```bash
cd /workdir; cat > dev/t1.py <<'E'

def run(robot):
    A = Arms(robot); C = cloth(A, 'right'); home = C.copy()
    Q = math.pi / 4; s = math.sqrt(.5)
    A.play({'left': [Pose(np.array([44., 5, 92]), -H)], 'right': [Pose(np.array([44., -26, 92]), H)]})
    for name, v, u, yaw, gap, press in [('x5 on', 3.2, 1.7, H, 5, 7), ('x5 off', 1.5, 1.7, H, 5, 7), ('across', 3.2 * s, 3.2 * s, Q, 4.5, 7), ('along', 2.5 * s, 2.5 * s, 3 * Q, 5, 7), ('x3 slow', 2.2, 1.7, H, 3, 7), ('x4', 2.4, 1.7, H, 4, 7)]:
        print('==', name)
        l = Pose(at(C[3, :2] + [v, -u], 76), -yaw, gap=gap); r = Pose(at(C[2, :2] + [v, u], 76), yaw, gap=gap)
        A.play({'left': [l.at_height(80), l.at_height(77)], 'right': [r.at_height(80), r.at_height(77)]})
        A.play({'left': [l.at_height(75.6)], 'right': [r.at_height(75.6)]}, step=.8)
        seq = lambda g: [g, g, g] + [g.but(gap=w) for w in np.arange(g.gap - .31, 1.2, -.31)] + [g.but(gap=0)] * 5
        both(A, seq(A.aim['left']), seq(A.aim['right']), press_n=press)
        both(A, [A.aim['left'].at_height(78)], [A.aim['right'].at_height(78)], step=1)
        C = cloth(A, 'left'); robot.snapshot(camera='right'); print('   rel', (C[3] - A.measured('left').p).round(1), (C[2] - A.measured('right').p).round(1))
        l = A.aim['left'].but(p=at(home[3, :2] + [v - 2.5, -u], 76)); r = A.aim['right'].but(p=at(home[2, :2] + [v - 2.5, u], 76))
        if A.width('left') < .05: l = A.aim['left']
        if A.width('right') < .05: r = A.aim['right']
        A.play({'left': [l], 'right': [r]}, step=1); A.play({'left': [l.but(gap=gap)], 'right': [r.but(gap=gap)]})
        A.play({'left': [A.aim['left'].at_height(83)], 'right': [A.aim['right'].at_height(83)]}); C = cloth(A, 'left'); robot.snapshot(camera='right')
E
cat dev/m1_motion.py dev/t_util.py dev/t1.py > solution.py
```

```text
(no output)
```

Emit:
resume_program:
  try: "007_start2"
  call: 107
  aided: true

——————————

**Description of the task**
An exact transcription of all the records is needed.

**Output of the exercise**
```bash
cd /workdir; cat > dev/t1.py <<'E'

def run(robot):
    A = Arms(robot); C = cloth(A, 'right'); home = C.copy()
    Q = math.pi / 4; s = math.sqrt(.5)
    A.play({'left': [Pose(np.array([44., 5, 92]), -H)], 'right': [Pose(np.array([44., -26, 92]), H)]})
    for name, v, u, yaw, gap, press in [('x5 on', 3.2, 1.7, H, 5, 7), ('x5 off', 1.5, 1.7, H, 5, 7), ('across', 3.2 * s, 3.2 * s, Q, 4.5, 7), ('along', 2.5 * s, 2.5 * s, 3 * Q, 5, 7), ('x3 slow', 2.2, 1.7, H, 3, 7), ('x4', 2.4, 1.7, H, 4, 7)]:
        print('==', name)
        l = Pose(at(C[3, :2] + [v, -u], 76), -yaw, gap=gap); r = Pose(at(C[2, :2] + [v, u], 76), yaw, gap=gap)
        A.play({'left': [l.at_height(80), l.at_height(77)], 'right': [r.at_height(80), r.at_height(77)]})
        A.play({'left': [l.at_height(75.6)], 'right': [r.at_height(75.6)]}, step=.8)
        seq = lambda g: [g, g, g] + [g.but(gap=w) for w in np.arange(g.gap - .31, 1.2, -.31)] + [g.but(gap=0)] * 5
        both(A, seq(A.aim['left']), seq(A.aim['right']), press_n=press)
        both(A, [A.aim['left'].at_height(78)], [A.aim['right'].at_height(78)], step=1)
        C = cloth(A, 'left'); robot.snapshot(camera='right'); print('   rel', (C[3] - A.measured('left').p).round(1), (C[2] - A.measured('right').p).round(1))
        l = A.aim['left'].but(p=at(home[3, :2] + [v - 2.5, -u], 76)); r = A.aim['right'].but(p=at(home[2, :2] + [v - 2.5, u], 76))
        if A.width('left') < .05: l = A.aim['left']
        if A.width('right') < .05: r = A.aim['right']
        A.play({'left': [l], 'right': [r]}, step=1); A.play({'left': [l.but(gap=gap)], 'right': [r.but(gap=gap)]})
        A.play({'left': [A.aim['left'].at_height(83)], 'right': [A.aim['right'].at_height(83)]}); C = cloth(A, 'left'); robot.snapshot(camera='right')
E
cat dev/m1_motion.py dev/t_util.py dev/t1.py > solution.py
```

```text
(no output)
```

Emit:
resume_program:
  try: "007_start2"
  call: 107
  aided: true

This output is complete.